The young women laughed at him. The queen nodded for him to continue.
"So he told me, 'Each night I go home to my wife and children. It's to their benefit that I work.'"
"I replied, 'I have met men with families who feel differently.'"
His audience nodded.
"'At the end of each day, I haul out ore,' he told me. 'I take it to the smelter. I watch it. It glows. Through it, I see the part I play in a great task.'"
At this, the dancer walked to the window off of the queen's outer chamber. She stared over the fields at a distant hill. A road ran around the hill, so the queen guessed this was where the man must work.
"I asked, 'Do you search for happiness in that great task?'" He stretched his arms as if to encompass something large. Then he dropped them to his sides. "'Why would I search?' the miner replied. 'Happiness is not given to the likes of me. So I can say that I've never thought look for it. I'm satisfied by what little good I can do in this world.'"

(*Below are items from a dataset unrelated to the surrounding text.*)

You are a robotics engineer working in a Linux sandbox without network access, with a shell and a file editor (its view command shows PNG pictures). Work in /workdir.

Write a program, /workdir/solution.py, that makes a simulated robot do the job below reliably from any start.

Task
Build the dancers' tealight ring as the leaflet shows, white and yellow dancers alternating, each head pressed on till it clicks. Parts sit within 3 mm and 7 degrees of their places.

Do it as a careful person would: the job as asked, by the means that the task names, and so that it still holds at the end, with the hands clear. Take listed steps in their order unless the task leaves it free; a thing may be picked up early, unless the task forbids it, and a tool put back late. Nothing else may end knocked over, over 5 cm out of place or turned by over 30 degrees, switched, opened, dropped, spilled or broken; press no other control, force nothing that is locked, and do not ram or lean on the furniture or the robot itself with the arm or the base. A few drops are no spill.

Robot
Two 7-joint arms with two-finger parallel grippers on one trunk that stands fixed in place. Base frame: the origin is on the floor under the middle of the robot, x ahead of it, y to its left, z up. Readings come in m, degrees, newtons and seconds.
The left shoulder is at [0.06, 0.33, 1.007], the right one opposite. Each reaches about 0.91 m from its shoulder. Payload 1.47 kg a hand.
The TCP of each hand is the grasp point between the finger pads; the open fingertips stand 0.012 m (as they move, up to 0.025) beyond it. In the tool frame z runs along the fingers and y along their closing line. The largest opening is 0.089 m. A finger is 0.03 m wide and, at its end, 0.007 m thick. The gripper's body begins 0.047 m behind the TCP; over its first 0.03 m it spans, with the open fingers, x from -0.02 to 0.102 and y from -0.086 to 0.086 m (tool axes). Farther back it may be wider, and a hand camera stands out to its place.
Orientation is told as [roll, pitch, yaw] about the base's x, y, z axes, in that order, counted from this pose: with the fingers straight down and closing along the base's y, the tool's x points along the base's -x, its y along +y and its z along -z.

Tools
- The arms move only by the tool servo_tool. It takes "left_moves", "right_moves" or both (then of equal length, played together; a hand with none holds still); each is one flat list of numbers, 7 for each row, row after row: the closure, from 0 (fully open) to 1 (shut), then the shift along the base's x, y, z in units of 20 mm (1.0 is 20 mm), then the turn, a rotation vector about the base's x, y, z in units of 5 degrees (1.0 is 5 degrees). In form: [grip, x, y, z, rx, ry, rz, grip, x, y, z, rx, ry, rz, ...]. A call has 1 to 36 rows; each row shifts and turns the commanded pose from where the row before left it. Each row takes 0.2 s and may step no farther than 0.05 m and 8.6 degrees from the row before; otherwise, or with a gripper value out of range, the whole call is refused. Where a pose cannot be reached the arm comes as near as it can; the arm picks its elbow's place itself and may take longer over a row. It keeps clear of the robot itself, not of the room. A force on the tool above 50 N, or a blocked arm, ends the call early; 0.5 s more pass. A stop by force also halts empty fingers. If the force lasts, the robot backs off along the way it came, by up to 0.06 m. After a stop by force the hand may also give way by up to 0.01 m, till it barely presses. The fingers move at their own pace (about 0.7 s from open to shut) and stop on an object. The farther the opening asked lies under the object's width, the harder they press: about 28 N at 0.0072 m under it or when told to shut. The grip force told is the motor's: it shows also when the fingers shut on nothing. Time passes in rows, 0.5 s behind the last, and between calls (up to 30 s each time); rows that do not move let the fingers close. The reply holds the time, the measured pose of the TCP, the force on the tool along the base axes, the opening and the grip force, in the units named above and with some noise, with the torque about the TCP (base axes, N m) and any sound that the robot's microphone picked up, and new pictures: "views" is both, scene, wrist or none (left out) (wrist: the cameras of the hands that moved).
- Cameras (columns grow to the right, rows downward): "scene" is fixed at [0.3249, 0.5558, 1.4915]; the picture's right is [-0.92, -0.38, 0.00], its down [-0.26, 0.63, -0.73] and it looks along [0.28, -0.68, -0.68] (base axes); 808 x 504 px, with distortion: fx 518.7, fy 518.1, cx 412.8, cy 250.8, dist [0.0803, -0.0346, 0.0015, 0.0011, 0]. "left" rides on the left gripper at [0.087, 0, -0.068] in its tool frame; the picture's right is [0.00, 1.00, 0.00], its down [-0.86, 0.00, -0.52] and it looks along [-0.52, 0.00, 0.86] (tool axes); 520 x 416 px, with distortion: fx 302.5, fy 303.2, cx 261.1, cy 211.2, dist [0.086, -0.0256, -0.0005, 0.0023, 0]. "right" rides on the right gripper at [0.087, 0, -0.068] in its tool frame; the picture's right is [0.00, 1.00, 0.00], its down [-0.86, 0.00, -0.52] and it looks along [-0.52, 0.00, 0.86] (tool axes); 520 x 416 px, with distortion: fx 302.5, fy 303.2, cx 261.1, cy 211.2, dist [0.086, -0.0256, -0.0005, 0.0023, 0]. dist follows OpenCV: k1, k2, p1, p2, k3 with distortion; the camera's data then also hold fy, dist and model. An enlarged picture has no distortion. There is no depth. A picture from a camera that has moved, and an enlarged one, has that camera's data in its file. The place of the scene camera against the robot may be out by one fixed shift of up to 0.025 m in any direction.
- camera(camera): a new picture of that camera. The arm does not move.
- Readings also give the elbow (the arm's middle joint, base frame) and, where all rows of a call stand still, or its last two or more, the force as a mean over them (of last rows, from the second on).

The queen studied the hill and the pale, dusty road around it. After a moment, the counselor joined her. Together with the dancer, they looked out over the kingdom.
"What does that mean for me?" asked the queen. "I am not a slave."
"Madam." The young man bowed. "I ask you, do not imitate the dancers. Do not imitate the revelers. Do not imitate the drunkards. You've mistaken their shows of joy for the real thing. Bliss is quieter. But you have no need to imitate the miner, either, except perhaps in one thing."
"Work? Children?" She put her hands on her hips. Bearing children was her foremost duty, she knew.
The counselor shook his head.
"That is for you to decide, perhaps. The only people who I have known to be happy are those who do things with a purpose."
"It changes. So I think it can be almost any." The counselor turned away from the window. He strolled back to his stool. The queen and dancer followed. "The mining slave reminded me of other people I've met, a handful of them, who are at peace with their lives. They all have a calling, a purpose larger than their selfish interests. In following their calling, at the end of every day, each one of them looks back and says, 'I strove toward a good purpose today.'"
The queen sat. The counselor remained standing, hands clasped behind his back. His gaze lifted to the window and the distant hill.
"For them," he continued, "and perhaps for anyone, that is enough."